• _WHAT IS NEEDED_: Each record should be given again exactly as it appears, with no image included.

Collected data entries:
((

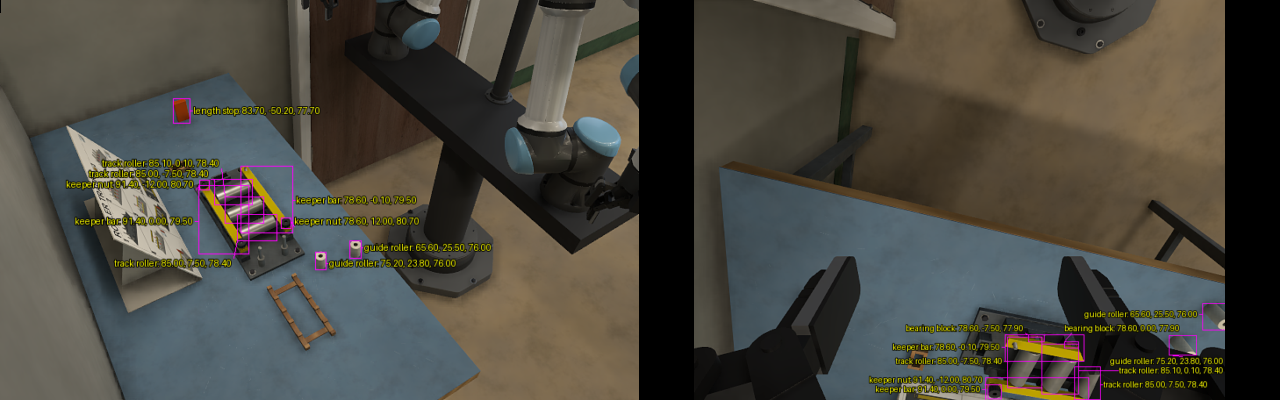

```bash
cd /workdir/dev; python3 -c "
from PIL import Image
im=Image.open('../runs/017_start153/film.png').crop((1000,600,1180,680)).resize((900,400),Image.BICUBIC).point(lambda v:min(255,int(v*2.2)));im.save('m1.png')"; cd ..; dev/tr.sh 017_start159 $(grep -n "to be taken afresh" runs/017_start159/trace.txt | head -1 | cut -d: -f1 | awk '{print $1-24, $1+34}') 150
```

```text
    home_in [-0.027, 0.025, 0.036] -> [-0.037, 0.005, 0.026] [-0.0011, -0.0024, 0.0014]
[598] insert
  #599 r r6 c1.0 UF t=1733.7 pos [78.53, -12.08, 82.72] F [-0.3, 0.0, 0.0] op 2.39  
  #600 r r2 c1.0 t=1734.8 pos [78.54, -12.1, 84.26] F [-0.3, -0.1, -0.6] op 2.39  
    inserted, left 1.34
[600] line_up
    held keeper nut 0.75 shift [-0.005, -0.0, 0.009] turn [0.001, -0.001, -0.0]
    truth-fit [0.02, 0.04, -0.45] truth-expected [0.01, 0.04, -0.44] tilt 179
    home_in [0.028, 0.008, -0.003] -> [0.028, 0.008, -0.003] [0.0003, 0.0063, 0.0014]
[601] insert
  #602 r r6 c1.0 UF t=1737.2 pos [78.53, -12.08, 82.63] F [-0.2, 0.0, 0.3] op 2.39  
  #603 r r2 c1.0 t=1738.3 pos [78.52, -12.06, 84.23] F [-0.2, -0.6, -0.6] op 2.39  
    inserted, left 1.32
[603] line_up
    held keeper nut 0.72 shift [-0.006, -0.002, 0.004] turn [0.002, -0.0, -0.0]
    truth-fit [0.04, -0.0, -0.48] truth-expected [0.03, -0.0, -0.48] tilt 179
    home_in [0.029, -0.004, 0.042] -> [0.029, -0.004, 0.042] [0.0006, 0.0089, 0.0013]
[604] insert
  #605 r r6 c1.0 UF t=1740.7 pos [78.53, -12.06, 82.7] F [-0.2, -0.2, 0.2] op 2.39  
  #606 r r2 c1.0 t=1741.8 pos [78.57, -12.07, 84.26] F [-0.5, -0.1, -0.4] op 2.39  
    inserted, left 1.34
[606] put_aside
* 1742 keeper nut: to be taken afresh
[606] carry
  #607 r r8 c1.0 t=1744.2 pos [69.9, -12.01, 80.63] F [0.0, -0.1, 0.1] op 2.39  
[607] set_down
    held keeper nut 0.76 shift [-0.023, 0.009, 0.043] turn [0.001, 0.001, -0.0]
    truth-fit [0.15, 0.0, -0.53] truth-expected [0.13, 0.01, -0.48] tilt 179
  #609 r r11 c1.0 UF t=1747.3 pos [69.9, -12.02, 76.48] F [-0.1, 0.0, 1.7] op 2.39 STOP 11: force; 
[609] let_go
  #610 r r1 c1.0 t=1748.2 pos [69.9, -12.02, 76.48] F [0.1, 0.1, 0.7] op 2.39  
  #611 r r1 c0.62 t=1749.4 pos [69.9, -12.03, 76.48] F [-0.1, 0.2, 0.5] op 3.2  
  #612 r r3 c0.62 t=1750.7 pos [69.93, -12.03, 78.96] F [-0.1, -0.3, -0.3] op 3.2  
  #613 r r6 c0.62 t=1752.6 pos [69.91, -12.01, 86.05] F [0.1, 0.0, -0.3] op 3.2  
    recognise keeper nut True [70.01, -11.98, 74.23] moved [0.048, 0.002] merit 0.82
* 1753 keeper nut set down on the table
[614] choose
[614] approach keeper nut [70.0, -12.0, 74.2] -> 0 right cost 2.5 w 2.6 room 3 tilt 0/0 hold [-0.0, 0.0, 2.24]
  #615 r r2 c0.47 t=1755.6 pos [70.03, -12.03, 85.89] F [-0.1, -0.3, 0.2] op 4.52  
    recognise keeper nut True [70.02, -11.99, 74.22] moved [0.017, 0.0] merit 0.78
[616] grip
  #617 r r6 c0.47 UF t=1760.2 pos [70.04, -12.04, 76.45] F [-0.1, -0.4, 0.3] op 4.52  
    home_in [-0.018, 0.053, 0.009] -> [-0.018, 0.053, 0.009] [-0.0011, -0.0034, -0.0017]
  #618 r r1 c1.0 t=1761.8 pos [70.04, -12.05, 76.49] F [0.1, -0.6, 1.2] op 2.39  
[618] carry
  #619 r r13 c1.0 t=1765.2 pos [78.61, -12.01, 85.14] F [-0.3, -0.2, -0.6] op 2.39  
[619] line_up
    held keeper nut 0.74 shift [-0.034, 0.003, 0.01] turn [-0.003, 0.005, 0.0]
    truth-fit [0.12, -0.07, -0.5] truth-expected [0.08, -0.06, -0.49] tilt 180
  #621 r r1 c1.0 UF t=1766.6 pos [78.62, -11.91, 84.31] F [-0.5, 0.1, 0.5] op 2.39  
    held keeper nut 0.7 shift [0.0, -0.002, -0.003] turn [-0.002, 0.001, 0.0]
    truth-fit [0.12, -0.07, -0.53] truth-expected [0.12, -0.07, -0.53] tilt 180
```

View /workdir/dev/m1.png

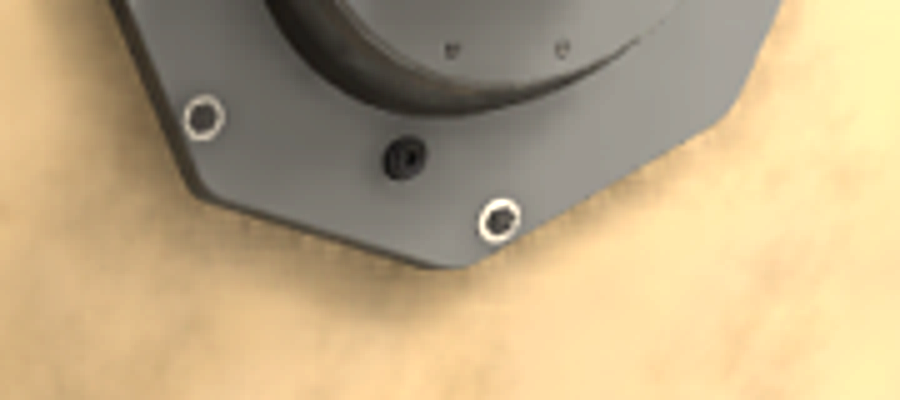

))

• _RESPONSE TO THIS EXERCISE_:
```bash
cd /workdir/dev; python3 -c "
from PIL import Image
im=Image.open('../runs/017_start153/film.png').crop((1000,600,1180,680)).resize((900,400),Image.BICUBIC).point(lambda v:min(255,int(v*2.2)));im.save('m1.png')"; cd ..; dev/tr.sh 017_start159 $(grep -n "to be taken afresh" runs/017_start159/trace.txt | head -1 | cut -d: -f1 | awk '{print $1-24, $1+34}') 150
```

```text
    home_in [-0.027, 0.025, 0.036] -> [-0.037, 0.005, 0.026] [-0.0011, -0.0024, 0.0014]
[598] insert
  #599 r r6 c1.0 UF t=1733.7 pos [78.53, -12.08, 82.72] F [-0.3, 0.0, 0.0] op 2.39  
  #600 r r2 c1.0 t=1734.8 pos [78.54, -12.1, 84.26] F [-0.3, -0.1, -0.6] op 2.39  
    inserted, left 1.34
[600] line_up
    held keeper nut 0.75 shift [-0.005, -0.0, 0.009] turn [0.001, -0.001, -0.0]
    truth-fit [0.02, 0.04, -0.45] truth-expected [0.01, 0.04, -0.44] tilt 179
    home_in [0.028, 0.008, -0.003] -> [0.028, 0.008, -0.003] [0.0003, 0.0063, 0.0014]
[601] insert
  #602 r r6 c1.0 UF t=1737.2 pos [78.53, -12.08, 82.63] F [-0.2, 0.0, 0.3] op 2.39  
  #603 r r2 c1.0 t=1738.3 pos [78.52, -12.06, 84.23] F [-0.2, -0.6, -0.6] op 2.39  
    inserted, left 1.32
[603] line_up
    held keeper nut 0.72 shift [-0.006, -0.002, 0.004] turn [0.002, -0.0, -0.0]
    truth-fit [0.04, -0.0, -0.48] truth-expected [0.03, -0.0, -0.48] tilt 179
    home_in [0.029, -0.004, 0.042] -> [0.029, -0.004, 0.042] [0.0006, 0.0089, 0.0013]
[604] insert
  #605 r r6 c1.0 UF t=1740.7 pos [78.53, -12.06, 82.7] F [-0.2, -0.2, 0.2] op 2.39  
  #606 r r2 c1.0 t=1741.8 pos [78.57, -12.07, 84.26] F [-0.5, -0.1, -0.4] op 2.39  
    inserted, left 1.34
[606] put_aside
* 1742 keeper nut: to be taken afresh
[606] carry
  #607 r r8 c1.0 t=1744.2 pos [69.9, -12.01, 80.63] F [0.0, -0.1, 0.1] op 2.39  
[607] set_down
    held keeper nut 0.76 shift [-0.023, 0.009, 0.043] turn [0.001, 0.001, -0.0]
    truth-fit [0.15, 0.0, -0.53] truth-expected [0.13, 0.01, -0.48] tilt 179
  #609 r r11 c1.0 UF t=1747.3 pos [69.9, -12.02, 76.48] F [-0.1, 0.0, 1.7] op 2.39 STOP 11: force; 
[609] let_go
  #610 r r1 c1.0 t=1748.2 pos [69.9, -12.02, 76.48] F [0.1, 0.1, 0.7] op 2.39  
  #611 r r1 c0.62 t=1749.4 pos [69.9, -12.03, 76.48] F [-0.1, 0.2, 0.5] op 3.2  
  #612 r r3 c0.62 t=1750.7 pos [69.93, -12.03, 78.96] F [-0.1, -0.3, -0.3] op 3.2  
  #613 r r6 c0.62 t=1752.6 pos [69.91, -12.01, 86.05] F [0.1, 0.0, -0.3] op 3.2  
    recognise keeper nut True [70.01, -11.98, 74.23] moved [0.048, 0.002] merit 0.82
* 1753 keeper nut set down on the table
[614] choose
[614] approach keeper nut [70.0, -12.0, 74.2] -> 0 right cost 2.5 w 2.6 room 3 tilt 0/0 hold [-0.0, 0.0, 2.24]
  #615 r r2 c0.47 t=1755.6 pos [70.03, -12.03, 85.89] F [-0.1, -0.3, 0.2] op 4.52  
    recognise keeper nut True [70.02, -11.99, 74.22] moved [0.017, 0.0] merit 0.78
[616] grip
  #617 r r6 c0.47 UF t=1760.2 pos [70.04, -12.04, 76.45] F [-0.1, -0.4, 0.3] op 4.52  
    home_in [-0.018, 0.053, 0.009] -> [-0.018, 0.053, 0.009] [-0.0011, -0.0034, -0.0017]
  #618 r r1 c1.0 t=1761.8 pos [70.04, -12.05, 76.49] F [0.1, -0.6, 1.2] op 2.39  
[618] carry
  #619 r r13 c1.0 t=1765.2 pos [78.61, -12.01, 85.14] F [-0.3, -0.2, -0.6] op 2.39  
[619] line_up
    held keeper nut 0.74 shift [-0.034, 0.003, 0.01] turn [-0.003, 0.005, 0.0]
    truth-fit [0.12, -0.07, -0.5] truth-expected [0.08, -0.06, -0.49] tilt 180
  #621 r r1 c1.0 UF t=1766.6 pos [78.62, -11.91, 84.31] F [-0.5, 0.1, 0.5] op 2.39  
    held keeper nut 0.7 shift [0.0, -0.002, -0.003] turn [-0.002, 0.001, 0.0]
    truth-fit [0.12, -0.07, -0.53] truth-expected [0.12, -0.07, -0.53] tilt 180
```

View /workdir/dev/m1.png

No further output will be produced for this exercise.